Ce qui est peut-être encore plus alarmant que la décision elle-même, c’est la réaction ou plutôt l'absence de réaction de l’industrie, qui semble pétrifiée. Seul Cyber Threat Alliance avec à sa tête Michael Daniel a publiquement pris position : « Le fait de cibler une entreprise parce que le président n'aime pas quelqu'un dans cette entreprise est un exemple de la militarisation du gouvernement fédéral que le mémo (mémorandum) prétend combattre. » .

Et si ce mutisme révélait la peur d’une répression politique élargie ? La menace ne pèserait donc plus uniquement sur les individus, mais sur l'ensemble de l'écosystème cyber américain, où la neutralité politique était jusqu'ici de mise.

De son côté, SentinelOne a tenté de limiter l'impact. L’entreprise a annoncé que les restrictions ne devraient pas "affecter matériellement son activité", mais son action en bourse a chuté de 7 % en une journée. Chris Krebs, conscient des enjeux, a rapidement annoncé son départ de SentinelOne pour protéger l’entreprise et mener son combat personnel comme il le dit dans sa lettre de départ publiée sur LinkedIn : « This is my fight, not the company’s » puis plus loin,  « C'est un combat pour la démocratie, la liberté d'expression et l'État de droit. Je suis prêt à tout donner. »

L’affaire SentinelOne-Krebs illustre une nouvelle réalité : l’utilisation de la puissance fédérale américaine pour cibler non pas des actions illégales ou des manquements techniques, mais des individus et des entreprises sur la base de considérations politiques.

Historiquement, la cybersécurité a toujours bénéficié d’une relative immunité vis-à-vis des querelles partisanes, avec un consensus autour de la protection des infrastructures critiques nationales. Cette neutralité est aujourd’hui brisée. Pire, l'attaque contre SentinelOne rompt un "pacte tacite" selon lequel embaucher d'anciens hauts fonctionnaires n'exposait pas les entreprises à des représailles. Le secteur entier se retrouve désormais exposé au risque de mesures politiques arbitraires.

La peur qui paralyse aujourd'hui l'industrie pourrait à long terme décourager les meilleurs experts de rejoindre le service public, sachant qu'une affiliation passée pourrait mettre en péril leur avenir professionnel. À terme, c'est l'efficacité même de la cybersécurité nationale qui pourrait s’en trouver affaiblie.

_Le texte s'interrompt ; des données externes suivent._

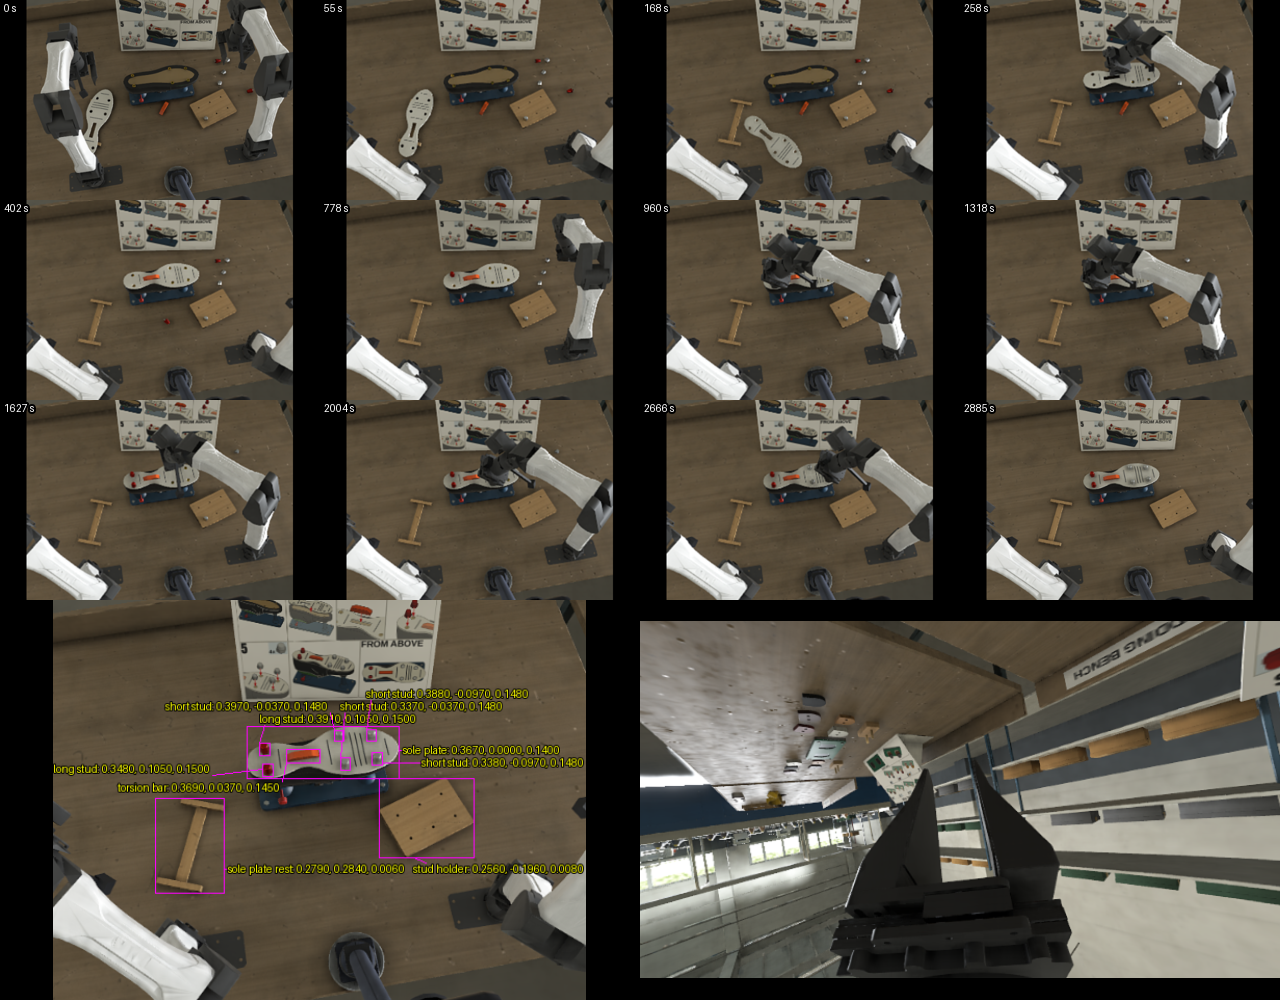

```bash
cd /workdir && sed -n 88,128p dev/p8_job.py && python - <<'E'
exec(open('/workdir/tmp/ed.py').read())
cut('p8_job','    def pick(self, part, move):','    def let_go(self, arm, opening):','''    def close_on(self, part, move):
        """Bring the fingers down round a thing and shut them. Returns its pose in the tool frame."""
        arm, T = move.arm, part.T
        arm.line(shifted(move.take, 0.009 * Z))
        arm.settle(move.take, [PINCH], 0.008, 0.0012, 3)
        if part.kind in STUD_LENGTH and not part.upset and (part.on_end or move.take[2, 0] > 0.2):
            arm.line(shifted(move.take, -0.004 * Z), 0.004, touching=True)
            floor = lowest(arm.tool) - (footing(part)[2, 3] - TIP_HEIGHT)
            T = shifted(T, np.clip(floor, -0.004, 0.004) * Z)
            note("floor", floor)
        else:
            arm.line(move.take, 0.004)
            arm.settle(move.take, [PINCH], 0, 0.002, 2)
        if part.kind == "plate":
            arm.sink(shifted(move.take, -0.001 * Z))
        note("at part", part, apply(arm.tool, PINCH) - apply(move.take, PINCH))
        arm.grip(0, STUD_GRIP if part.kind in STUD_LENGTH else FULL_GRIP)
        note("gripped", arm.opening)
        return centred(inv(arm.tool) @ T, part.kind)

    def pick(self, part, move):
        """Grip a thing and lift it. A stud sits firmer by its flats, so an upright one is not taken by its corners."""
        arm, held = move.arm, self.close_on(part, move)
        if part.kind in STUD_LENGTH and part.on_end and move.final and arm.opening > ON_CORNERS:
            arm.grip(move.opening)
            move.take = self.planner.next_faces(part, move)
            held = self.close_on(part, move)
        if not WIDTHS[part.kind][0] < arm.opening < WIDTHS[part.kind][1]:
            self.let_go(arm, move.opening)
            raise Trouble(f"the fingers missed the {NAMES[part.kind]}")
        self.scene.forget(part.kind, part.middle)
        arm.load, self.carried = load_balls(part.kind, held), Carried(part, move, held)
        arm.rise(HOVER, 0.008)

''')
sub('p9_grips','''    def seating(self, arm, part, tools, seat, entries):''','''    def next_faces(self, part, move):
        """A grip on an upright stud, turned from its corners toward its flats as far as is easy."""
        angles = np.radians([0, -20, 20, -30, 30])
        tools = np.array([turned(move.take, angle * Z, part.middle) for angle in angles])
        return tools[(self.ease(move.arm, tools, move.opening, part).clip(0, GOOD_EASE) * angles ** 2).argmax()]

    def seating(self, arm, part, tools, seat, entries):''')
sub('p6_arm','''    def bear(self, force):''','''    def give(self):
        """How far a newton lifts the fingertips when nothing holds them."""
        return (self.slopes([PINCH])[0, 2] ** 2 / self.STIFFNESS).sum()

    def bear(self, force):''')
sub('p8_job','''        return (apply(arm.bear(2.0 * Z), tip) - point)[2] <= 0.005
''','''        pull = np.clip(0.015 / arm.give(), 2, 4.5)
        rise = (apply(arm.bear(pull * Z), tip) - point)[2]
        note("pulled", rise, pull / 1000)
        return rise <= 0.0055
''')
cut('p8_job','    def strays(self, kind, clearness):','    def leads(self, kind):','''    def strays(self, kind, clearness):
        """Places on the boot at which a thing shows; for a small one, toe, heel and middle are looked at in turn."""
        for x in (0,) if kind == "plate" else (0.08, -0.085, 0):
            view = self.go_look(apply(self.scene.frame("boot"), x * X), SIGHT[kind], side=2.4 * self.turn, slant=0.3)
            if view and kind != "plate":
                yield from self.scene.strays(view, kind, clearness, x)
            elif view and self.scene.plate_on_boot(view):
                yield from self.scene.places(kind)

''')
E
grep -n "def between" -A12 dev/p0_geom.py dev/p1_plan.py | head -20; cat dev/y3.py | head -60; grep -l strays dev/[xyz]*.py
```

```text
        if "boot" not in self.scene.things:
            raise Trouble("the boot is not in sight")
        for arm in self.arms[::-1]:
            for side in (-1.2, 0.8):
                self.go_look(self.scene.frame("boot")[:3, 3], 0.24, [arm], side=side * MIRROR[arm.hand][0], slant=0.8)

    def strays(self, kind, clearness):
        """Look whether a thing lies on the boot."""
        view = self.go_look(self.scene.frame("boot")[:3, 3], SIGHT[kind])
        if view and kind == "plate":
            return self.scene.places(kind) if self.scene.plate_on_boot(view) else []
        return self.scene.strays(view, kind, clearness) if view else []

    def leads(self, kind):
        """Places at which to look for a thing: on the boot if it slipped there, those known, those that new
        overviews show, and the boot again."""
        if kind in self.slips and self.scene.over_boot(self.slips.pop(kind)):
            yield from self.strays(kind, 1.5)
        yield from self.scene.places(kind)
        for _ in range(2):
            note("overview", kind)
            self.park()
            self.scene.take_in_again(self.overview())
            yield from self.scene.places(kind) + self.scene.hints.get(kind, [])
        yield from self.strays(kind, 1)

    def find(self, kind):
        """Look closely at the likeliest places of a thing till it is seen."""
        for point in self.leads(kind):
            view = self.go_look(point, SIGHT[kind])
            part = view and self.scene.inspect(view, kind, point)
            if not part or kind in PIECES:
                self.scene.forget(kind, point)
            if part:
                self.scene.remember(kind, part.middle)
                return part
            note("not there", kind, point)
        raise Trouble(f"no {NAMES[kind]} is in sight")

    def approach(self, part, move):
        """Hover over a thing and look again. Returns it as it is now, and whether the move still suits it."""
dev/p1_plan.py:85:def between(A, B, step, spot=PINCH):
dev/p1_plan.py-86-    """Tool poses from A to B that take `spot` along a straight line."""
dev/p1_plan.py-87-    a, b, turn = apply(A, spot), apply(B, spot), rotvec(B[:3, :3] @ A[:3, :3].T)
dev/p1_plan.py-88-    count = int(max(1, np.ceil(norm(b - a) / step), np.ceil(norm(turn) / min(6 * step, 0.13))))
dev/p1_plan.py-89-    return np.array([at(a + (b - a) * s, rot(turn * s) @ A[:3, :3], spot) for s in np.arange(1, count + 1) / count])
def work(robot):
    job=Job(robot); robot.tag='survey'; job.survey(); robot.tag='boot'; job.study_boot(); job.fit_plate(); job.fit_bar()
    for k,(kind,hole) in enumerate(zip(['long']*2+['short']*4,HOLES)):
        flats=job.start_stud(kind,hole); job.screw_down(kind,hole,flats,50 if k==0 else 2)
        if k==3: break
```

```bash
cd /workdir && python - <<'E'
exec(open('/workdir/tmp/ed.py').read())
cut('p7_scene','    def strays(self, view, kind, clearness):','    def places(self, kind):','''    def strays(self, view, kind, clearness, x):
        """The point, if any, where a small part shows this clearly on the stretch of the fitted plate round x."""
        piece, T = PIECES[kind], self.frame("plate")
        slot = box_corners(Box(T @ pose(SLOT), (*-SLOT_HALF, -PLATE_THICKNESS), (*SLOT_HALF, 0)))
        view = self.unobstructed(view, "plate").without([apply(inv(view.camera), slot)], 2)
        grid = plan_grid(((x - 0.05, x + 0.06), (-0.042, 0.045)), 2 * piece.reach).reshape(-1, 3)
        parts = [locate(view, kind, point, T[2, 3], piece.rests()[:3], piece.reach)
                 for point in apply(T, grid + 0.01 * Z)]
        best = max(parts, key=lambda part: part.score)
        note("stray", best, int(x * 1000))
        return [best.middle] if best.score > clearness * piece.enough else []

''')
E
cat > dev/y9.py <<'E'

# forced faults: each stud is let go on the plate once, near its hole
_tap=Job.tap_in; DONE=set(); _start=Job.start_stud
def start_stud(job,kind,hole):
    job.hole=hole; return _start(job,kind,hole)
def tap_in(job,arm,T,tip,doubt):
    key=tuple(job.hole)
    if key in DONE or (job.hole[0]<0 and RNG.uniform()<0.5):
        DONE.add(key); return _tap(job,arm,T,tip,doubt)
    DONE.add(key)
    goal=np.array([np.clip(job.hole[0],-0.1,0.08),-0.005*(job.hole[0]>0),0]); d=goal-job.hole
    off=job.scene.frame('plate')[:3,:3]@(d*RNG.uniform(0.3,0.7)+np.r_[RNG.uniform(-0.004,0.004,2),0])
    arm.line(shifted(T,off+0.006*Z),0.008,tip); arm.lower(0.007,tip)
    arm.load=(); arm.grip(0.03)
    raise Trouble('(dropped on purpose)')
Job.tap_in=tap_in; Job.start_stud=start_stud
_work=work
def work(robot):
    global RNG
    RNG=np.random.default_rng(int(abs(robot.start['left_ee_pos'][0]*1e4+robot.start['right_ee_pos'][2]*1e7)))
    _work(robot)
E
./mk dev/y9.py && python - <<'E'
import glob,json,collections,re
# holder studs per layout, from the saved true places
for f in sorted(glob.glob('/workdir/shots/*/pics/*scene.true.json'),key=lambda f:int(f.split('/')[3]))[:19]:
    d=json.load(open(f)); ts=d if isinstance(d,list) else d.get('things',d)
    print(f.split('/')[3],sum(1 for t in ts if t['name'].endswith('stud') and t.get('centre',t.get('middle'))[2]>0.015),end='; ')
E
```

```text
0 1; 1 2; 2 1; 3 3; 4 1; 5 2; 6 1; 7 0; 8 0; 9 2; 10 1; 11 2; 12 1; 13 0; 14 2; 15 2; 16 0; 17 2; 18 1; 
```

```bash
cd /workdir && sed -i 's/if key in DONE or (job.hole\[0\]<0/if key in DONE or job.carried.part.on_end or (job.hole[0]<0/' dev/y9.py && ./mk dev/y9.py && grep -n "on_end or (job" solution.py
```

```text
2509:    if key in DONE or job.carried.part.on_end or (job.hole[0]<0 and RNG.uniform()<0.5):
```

La lune de miel entre les géants de tech et la nouvelle administration qui prévalait depuis l’élection de Trump semble se terminer.   

L’affaire SentinelOne n’est pas un simple épisode politique. Elle constitue un avertissement pour l’ensemble du secteur cyber : La neutralité, autrefois gage de stabilité, est devenue une zone de risques pouvant être balayée pour un simple réglage de comptes ou différent. Il reste à voir si d’autres acteurs oseront rompre le silence pour défendre les principes fondamentaux sur lesquels repose l’écosystème de la cybersécurité et plus largement la liberté d’expression.